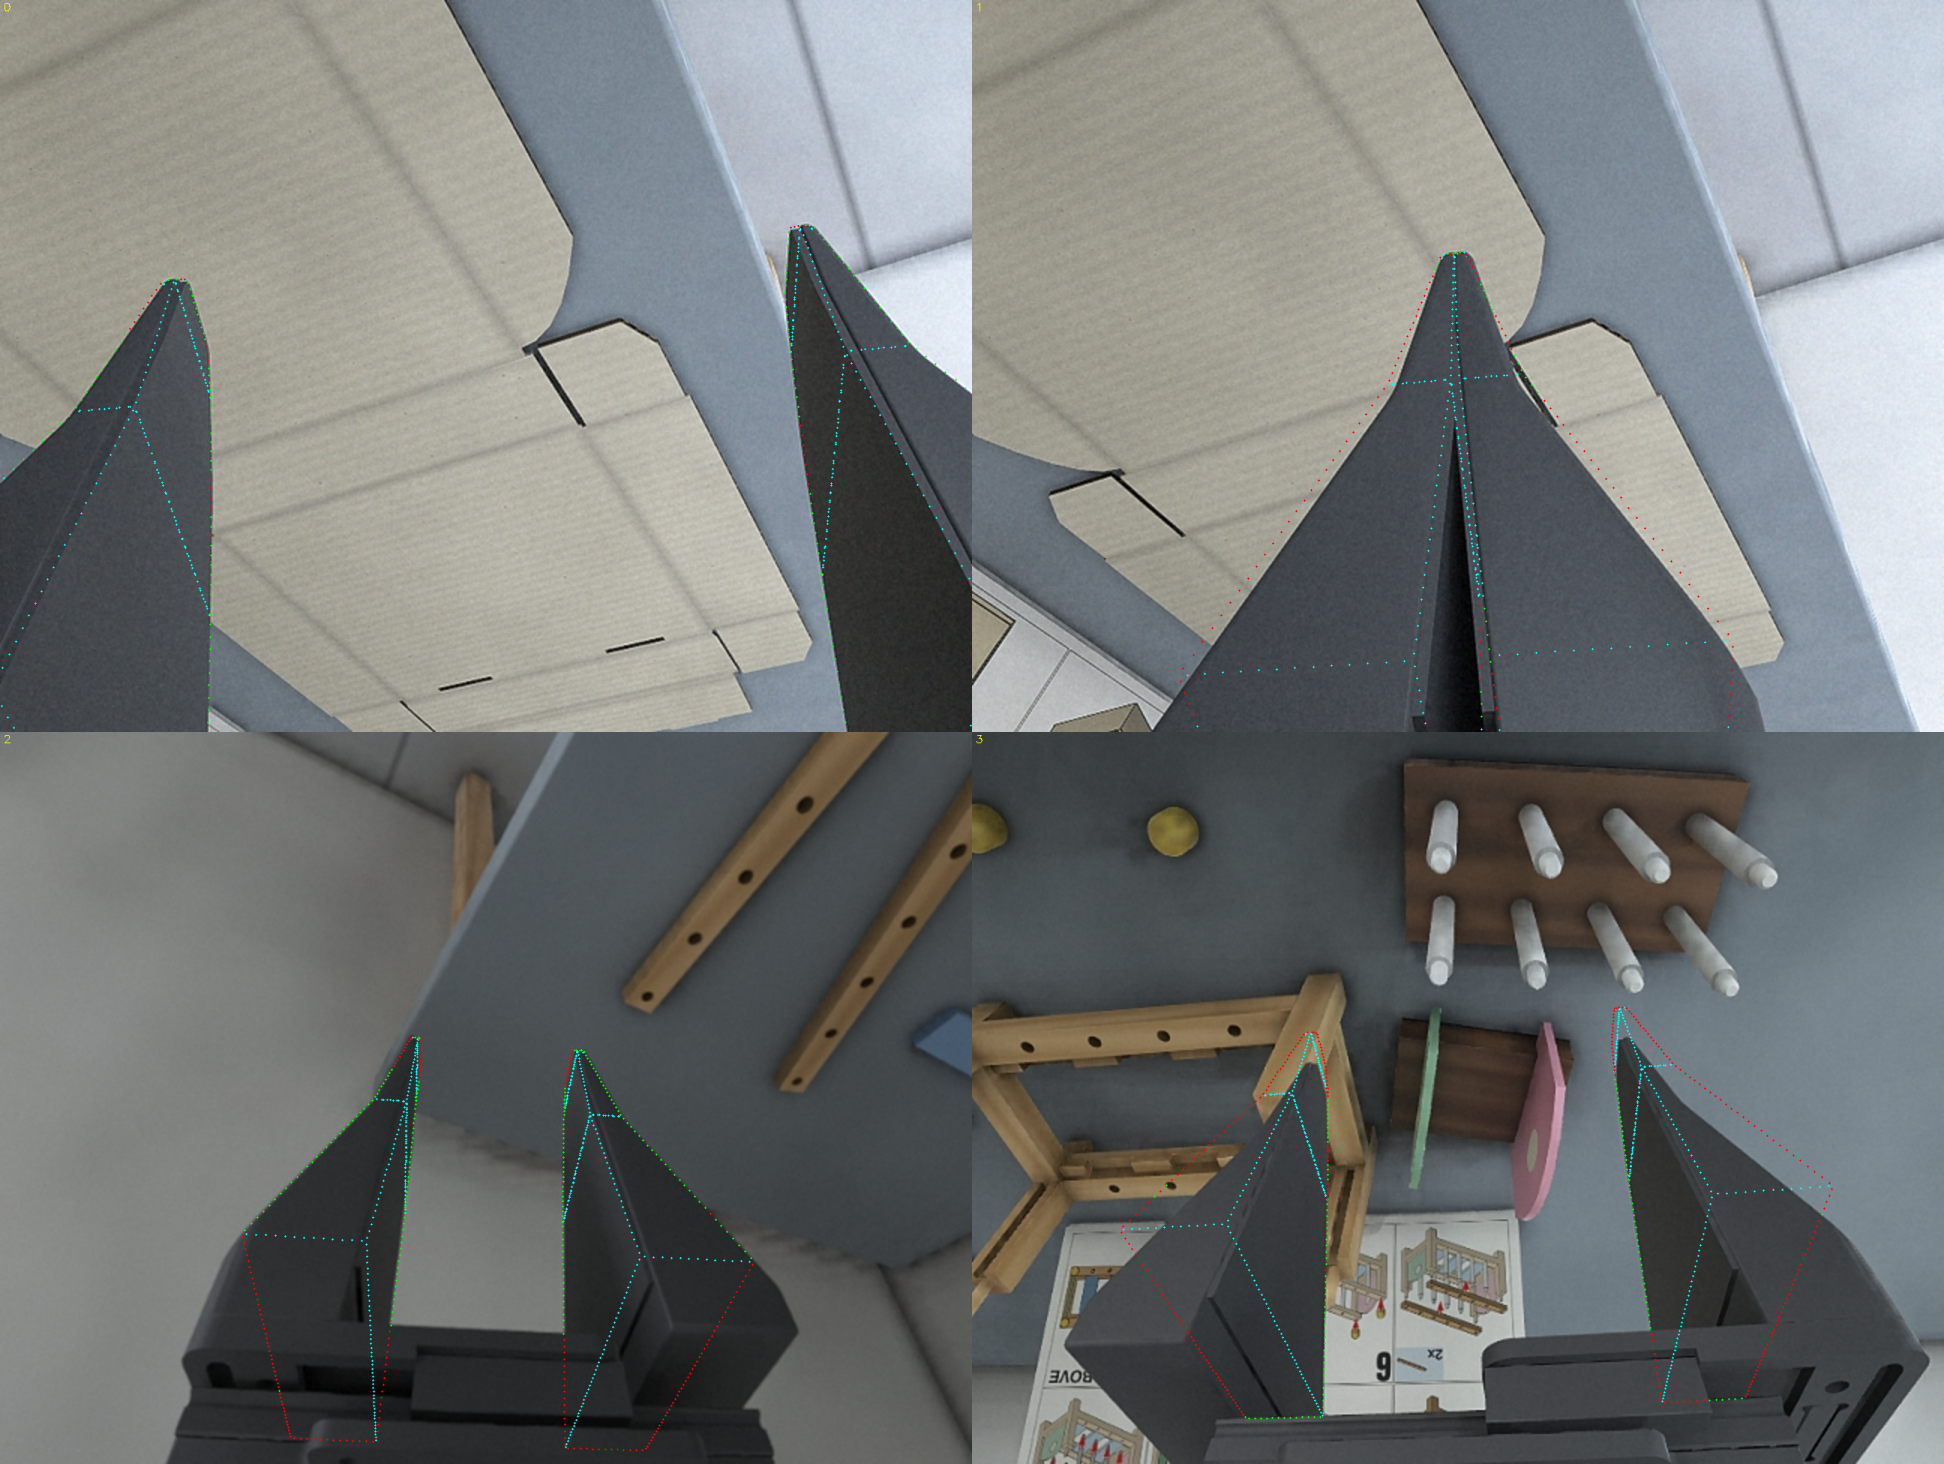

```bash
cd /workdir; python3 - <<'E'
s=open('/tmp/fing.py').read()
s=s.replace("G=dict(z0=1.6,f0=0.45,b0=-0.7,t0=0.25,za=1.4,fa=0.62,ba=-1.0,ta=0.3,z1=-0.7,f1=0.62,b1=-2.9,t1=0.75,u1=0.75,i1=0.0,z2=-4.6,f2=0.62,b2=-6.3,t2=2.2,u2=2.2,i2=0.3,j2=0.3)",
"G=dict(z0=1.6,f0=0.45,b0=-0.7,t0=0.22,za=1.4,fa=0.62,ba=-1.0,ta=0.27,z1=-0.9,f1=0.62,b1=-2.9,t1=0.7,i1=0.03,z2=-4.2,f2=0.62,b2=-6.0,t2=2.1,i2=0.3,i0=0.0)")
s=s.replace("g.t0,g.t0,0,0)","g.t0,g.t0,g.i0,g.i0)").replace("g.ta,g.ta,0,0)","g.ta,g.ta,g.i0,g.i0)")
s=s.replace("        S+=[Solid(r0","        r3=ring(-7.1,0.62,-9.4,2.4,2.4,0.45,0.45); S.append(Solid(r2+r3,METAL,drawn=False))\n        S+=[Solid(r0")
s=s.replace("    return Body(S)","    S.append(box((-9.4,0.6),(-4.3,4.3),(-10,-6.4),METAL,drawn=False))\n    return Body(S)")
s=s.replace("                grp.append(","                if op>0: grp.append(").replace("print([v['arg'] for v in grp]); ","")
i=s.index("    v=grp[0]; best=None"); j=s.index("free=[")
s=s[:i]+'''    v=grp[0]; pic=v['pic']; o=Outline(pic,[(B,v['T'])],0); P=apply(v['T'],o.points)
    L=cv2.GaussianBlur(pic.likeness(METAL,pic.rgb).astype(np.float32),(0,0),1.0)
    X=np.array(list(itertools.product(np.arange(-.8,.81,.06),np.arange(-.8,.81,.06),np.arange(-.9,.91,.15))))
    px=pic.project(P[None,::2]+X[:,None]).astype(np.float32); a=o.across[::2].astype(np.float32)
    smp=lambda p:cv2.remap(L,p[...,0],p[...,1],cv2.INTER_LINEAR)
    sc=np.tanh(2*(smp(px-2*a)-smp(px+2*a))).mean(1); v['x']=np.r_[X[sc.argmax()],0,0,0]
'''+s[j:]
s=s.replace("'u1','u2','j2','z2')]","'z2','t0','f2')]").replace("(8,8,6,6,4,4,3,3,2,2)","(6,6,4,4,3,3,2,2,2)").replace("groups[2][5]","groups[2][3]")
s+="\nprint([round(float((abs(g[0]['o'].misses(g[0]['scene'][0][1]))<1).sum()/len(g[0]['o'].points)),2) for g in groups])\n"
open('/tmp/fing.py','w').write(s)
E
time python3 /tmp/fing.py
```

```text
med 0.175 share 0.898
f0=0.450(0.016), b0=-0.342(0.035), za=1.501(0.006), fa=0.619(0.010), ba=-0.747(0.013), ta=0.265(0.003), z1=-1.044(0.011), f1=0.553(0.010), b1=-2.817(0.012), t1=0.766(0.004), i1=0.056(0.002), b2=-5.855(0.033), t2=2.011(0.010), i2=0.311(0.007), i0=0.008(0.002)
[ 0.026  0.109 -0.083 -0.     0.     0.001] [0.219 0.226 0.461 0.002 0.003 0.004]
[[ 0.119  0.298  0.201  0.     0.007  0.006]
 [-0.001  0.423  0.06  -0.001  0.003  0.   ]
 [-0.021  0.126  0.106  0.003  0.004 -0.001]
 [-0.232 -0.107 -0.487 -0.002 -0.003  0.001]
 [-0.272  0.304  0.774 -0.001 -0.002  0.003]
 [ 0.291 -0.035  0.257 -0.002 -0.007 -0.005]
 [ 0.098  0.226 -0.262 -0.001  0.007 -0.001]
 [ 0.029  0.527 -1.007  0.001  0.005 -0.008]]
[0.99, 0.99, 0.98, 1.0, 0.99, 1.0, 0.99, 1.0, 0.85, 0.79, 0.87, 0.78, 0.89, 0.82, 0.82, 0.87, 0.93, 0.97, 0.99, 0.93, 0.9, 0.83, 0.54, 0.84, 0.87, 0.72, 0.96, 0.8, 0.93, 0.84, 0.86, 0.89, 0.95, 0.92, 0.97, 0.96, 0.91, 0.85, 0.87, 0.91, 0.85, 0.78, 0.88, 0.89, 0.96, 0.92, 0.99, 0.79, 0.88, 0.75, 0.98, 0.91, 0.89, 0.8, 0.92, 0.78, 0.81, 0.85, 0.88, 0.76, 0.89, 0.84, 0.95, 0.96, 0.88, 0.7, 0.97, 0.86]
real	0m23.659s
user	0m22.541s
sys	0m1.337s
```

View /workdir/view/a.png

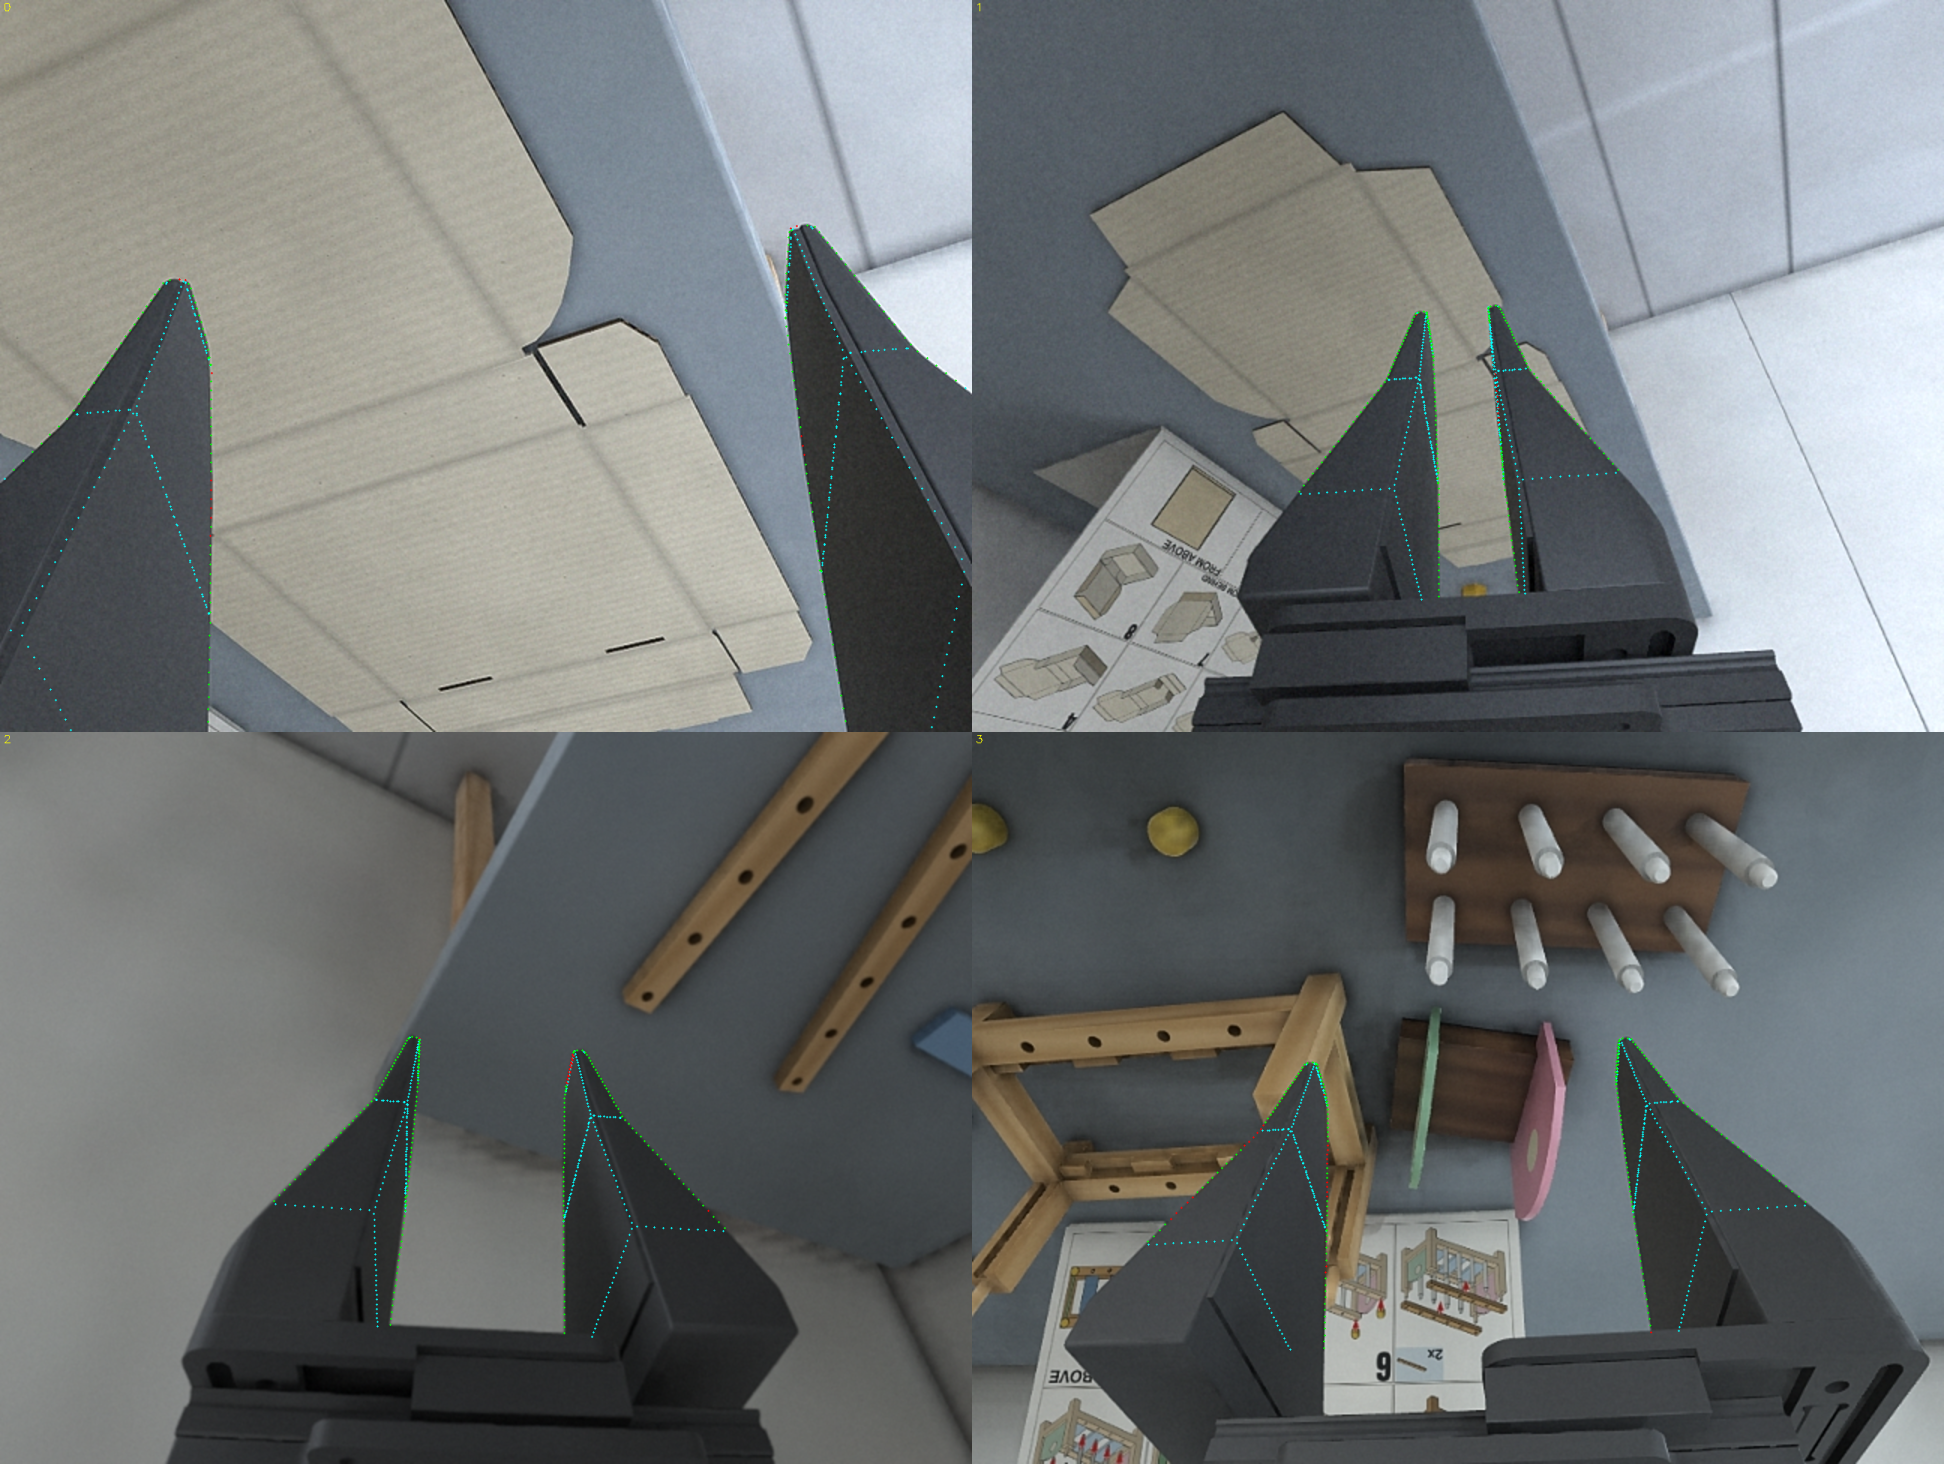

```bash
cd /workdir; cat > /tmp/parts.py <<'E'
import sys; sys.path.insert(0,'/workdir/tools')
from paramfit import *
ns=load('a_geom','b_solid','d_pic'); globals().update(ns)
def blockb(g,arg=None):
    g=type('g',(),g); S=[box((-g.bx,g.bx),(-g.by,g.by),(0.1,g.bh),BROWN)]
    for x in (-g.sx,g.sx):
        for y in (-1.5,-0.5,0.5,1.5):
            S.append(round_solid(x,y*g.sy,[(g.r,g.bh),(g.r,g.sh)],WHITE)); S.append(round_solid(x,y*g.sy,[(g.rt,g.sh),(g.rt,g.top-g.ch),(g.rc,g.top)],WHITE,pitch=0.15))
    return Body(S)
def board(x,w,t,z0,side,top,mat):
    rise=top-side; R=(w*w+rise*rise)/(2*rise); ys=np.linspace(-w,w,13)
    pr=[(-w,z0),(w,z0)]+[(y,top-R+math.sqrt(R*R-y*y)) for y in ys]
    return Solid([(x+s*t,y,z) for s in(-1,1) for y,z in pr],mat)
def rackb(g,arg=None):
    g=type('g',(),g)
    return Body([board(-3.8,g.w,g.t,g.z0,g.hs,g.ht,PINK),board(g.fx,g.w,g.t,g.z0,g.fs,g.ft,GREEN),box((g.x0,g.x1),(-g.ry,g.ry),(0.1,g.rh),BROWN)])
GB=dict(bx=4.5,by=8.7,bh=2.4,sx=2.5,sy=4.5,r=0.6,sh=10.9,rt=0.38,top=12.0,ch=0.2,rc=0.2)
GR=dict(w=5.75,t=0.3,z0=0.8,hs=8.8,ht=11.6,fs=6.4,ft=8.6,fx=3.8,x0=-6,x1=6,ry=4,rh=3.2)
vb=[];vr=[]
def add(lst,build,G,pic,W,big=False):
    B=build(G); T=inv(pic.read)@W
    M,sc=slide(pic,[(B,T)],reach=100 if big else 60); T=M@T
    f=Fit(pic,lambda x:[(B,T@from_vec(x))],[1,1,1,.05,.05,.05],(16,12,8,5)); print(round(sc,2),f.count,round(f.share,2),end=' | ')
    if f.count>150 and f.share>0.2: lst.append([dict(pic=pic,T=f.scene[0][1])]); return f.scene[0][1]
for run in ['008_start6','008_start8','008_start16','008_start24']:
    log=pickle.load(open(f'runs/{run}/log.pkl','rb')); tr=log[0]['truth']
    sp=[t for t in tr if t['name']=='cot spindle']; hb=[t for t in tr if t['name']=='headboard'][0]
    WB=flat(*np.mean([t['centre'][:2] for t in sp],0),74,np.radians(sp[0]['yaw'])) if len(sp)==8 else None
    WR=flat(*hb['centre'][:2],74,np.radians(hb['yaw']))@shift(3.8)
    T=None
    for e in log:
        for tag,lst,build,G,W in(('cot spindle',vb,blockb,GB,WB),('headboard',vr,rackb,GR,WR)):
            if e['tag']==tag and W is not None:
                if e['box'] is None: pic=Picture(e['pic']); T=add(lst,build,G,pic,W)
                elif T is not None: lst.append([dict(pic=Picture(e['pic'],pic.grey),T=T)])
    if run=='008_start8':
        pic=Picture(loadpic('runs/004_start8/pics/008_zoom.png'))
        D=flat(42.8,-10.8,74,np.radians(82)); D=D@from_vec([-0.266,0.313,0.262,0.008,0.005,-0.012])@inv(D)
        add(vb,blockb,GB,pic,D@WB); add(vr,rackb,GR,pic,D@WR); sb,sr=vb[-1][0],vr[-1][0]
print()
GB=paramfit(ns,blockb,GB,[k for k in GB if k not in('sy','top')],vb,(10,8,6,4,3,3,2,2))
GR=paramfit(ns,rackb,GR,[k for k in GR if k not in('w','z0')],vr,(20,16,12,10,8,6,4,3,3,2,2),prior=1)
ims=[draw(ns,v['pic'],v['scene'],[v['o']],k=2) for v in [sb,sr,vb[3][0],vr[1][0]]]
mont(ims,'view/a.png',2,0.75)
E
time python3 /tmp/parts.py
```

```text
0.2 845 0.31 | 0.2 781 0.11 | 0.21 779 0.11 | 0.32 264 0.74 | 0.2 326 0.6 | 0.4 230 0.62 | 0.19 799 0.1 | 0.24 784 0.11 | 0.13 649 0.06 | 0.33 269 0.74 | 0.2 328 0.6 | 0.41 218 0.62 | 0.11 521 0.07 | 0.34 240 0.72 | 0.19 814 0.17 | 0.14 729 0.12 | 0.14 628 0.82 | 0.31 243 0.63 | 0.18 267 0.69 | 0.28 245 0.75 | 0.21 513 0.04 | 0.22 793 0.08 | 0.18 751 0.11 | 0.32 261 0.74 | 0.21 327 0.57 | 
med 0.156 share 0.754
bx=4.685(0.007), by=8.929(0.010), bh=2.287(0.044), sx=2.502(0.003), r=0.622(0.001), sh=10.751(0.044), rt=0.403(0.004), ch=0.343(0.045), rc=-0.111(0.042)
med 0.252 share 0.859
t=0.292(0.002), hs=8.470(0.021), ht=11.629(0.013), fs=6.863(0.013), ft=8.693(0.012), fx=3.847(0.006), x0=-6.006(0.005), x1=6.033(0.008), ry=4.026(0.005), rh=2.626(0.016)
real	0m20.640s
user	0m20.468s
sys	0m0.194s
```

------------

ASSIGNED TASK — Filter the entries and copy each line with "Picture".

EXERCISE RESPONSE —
                if e['box'] is None: pic=Picture(e['pic']); T=add(lst,build,G,pic,W)
                elif T is not None: lst.append([dict(pic=Picture(e['pic'],pic.grey),T=T)])
        pic=Picture(loadpic('runs/004_start8/pics/008_zoom.png'))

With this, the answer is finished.